Patient-reported disease burden and health care utilization of HAE-nl-C1INH: insights from a real-world survey
摘要
Hereditary angioedema (HAE), a rare genetic disorder, is classified into 3 types: Type 1 (low C1 esterase inhibitor [C1-INH]), Type 2 (dysfunctional C1-INH), and HAE-nl-C1INH (normal C1-INH levels). This study aimed to compare characteristics among individuals with HAE Type 1/2 and HAE-nl-C1INH. A cross-sectional online survey was conducted (June 2020–September 2021) among adults with HAE to capture various patient-specific data and health care utilization. Statistical analyses included Fisher exact test, t test, and odds ratios (OR) with 95% confidence intervals (CI). Eighty-nine participants were included (HAE Type 1/2, n = 44; HAE-nl-C1INH, n = 45). No significant differences in demographics, treatment characteristics, and HAE triggers were observed between groups. Participants with HAE-nl-C1INH were less likely to be diagnosed before 18 years of age (4% vs. 32%; OR, 0.10; 95% CI, 0.02–0.50) and had higher odds of experiencing frequent HAE attacks (47% vs. 14%; OR, 5.5; 95% CI, 2.0–15.7) than those with HAE Type 1/2. Participants with HAE-nl-C1INH also had increased odds of orofacial-laryngeal swelling (31% vs. 16%; OR, 2.3; 95% CI, 1.1–4.7), more frequent doctor visits (> 1 visit/month: 31% vs. 11%; OR, 3.5; 95% CI, 1.1–10.8), and more concomitant conditions (93% vs. 77%; OR, 3.8; 95% CI, 1.6–9.2).

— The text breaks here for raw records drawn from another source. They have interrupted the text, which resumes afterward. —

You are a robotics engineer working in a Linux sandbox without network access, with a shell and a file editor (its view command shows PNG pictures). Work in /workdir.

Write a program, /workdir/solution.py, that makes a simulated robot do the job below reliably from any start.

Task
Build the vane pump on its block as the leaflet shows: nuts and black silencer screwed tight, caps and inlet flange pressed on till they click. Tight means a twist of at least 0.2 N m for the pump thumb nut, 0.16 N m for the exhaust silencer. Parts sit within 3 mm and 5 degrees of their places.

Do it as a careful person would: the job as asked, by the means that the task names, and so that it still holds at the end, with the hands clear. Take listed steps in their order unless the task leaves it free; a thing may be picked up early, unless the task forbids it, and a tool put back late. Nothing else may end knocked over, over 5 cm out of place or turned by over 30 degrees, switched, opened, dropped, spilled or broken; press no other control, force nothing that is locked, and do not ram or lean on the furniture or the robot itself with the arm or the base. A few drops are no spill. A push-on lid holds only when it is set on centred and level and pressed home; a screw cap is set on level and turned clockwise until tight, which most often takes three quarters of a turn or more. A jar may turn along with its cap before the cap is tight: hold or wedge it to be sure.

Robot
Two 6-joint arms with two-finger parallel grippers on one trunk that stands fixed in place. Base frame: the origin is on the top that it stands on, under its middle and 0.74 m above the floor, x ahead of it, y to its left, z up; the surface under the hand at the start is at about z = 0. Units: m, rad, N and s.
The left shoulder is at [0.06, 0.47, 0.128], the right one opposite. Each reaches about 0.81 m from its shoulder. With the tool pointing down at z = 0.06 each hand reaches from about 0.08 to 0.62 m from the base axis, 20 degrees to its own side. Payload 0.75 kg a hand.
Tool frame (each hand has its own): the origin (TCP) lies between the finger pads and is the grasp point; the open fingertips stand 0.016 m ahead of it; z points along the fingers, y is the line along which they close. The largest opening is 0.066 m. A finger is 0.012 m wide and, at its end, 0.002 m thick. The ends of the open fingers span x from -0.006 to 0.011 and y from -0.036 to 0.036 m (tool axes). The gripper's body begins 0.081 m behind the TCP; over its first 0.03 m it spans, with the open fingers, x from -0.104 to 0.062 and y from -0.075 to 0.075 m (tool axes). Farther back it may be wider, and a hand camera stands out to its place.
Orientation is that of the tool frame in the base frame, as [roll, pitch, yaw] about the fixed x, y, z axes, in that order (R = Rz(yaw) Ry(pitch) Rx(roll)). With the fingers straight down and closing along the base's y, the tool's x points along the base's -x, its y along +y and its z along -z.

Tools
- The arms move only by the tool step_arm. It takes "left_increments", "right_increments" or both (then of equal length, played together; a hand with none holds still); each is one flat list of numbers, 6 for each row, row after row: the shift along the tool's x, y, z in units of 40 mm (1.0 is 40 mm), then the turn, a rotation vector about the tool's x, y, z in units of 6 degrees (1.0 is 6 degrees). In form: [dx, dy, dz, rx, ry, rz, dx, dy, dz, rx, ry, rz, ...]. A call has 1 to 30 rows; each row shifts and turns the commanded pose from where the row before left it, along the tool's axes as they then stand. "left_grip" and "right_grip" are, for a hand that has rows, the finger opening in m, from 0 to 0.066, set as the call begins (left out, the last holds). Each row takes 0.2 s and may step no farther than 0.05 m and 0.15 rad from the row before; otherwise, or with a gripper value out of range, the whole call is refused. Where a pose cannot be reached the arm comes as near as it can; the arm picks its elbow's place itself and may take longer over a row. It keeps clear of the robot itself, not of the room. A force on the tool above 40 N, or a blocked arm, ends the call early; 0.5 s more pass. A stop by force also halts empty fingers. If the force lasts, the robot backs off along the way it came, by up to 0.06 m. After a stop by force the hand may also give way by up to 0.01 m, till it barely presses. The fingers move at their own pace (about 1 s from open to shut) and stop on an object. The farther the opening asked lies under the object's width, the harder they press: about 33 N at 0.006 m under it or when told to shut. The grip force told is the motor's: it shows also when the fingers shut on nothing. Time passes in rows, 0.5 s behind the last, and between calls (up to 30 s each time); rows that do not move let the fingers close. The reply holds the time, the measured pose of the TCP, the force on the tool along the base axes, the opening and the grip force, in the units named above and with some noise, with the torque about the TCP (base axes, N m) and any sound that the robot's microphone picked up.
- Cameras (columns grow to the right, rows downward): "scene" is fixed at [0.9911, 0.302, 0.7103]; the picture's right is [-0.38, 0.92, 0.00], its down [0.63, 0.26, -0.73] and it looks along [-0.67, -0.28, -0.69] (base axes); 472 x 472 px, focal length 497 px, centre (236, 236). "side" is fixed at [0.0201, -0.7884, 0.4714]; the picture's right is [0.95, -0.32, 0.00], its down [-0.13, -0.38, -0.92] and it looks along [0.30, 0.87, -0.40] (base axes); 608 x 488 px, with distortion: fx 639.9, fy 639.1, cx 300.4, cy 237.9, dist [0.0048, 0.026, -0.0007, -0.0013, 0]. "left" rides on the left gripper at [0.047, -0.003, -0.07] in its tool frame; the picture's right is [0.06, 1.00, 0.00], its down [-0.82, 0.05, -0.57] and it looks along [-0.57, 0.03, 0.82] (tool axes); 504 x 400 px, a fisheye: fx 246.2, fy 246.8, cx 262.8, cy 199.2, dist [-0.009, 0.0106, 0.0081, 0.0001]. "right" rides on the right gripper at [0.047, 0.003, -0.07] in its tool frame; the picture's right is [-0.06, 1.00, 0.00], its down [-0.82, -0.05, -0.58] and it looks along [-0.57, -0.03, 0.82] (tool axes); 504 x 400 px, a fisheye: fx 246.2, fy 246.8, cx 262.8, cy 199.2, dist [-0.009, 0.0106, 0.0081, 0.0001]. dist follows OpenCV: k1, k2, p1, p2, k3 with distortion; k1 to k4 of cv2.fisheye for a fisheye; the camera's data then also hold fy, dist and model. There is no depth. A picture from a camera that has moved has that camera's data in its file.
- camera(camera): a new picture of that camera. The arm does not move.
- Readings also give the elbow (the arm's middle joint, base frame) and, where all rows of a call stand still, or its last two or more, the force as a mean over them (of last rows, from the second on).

The total health-related quality of life score was significantly worse in participants with HAE-nl-C1INH (53.6 vs. 38.2; p = 0.0001). Participants with HAE-nl-C1INH experience a significantly greater disease burden than those with HAE Type 1/2, emphasizing the need for improved diagnosis, targeted treatment strategies, and a deeper understanding of the prevalence and pathophysiology of HAE-nl-C1INH.